Note: Also available at the "Opinion Journal" and Winds of Change. As always, many thanks to James Taranto and Joe Katzman for their continuing support and to all of you who make this series possible through encouragement and publicity.

Mark Steyn, the joker in the conservative pundit deck, but also in many ways the shrewdest and the most insightful of the lot, wrote in the aftermath of the Iraqi poll:

Like a four-year-old child, the media were so distracted by bright colors and loud noises that they missed the real story. Set fire to a second-hand Nissan and they send a camera crew round to take pretty pictures of the big plume of smoke rising up in the sky.

But the seeds of a democratic culture are harder to spot.

Which is why many of those who for almost two years provided us with a steady diet of disaster and negativity out of Iraq were unprepared and quite clearly taken aback by the spectacle of majority of Iraqis defying the terrorists and insurgents to participate in by large a free and successful democratic election.

Steyn is right; the seeds of a democratic culture are harder to spot, particularly for the media that obsesses with reporting events (explosions, gunfights) as opposed to processes (reconstruction - physical, political, spiritual - of a country and society). The verdict on Iraq remains open. Only time will tell whether Saddam's former fiefdom will become a normal and successful state, perhaps the first Middle Eastern domino to fall for democratization and reform, or whether political and religious entropy will prevail to send Iraq down a spiral of theocracy, or perhaps civil war and territorial disintegration.

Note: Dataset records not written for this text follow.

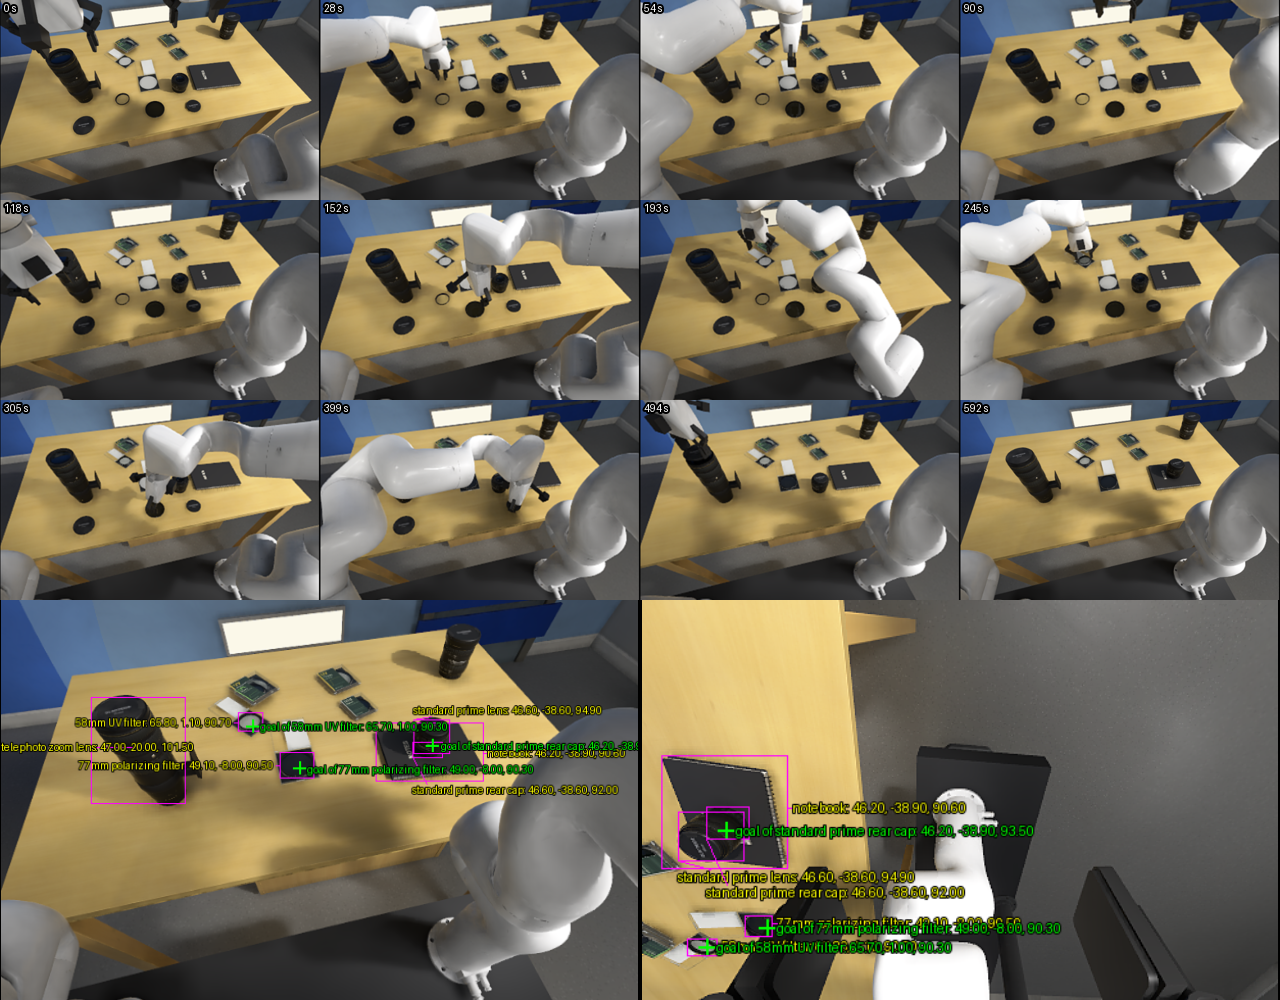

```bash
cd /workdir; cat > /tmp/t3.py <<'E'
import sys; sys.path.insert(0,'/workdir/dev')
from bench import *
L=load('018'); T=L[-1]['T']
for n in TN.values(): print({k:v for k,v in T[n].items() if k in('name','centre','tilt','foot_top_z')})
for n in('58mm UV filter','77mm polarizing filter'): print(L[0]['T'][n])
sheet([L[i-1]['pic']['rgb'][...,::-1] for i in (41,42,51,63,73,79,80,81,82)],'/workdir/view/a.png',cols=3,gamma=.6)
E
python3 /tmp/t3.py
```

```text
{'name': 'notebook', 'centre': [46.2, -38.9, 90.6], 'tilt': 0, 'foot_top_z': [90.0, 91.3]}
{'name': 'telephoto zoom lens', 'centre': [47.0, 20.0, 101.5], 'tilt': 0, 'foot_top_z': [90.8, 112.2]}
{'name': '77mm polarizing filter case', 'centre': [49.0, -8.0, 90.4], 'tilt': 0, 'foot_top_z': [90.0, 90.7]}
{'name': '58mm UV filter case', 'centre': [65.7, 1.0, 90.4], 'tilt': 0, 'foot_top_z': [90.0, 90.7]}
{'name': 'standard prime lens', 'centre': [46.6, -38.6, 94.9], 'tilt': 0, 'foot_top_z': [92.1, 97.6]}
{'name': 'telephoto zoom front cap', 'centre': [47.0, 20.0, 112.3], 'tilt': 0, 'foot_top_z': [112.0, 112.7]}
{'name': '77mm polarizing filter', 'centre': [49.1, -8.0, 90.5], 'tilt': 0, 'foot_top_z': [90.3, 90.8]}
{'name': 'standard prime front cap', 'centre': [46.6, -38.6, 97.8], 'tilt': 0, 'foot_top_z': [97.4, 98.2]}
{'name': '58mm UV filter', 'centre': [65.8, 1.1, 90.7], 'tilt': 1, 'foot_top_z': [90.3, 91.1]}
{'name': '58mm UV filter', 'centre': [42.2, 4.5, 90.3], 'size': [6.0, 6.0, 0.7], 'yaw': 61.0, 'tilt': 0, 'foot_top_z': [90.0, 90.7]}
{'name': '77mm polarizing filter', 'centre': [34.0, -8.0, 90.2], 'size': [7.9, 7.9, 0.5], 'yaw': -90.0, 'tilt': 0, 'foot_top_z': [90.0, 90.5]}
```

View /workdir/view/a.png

Yet, if Iraq does pull through, the signs of slow and gradual progress were always there to see. I have been chronicling them in this series for nine months now, and when majority of Iraqis defied threats and cast their ballots of January 30, I was not surprised; the successful election was not a bolt out of the blue but a culmination of a year and a half of hard work by millions of Iraqis and citizens of the Coalition countries. To use Churchill's formulation, the election, of course, is not the end or even the beginning of the end, but hopefully the end of the beginning. Let us all hope that the journey will continue in the right direction.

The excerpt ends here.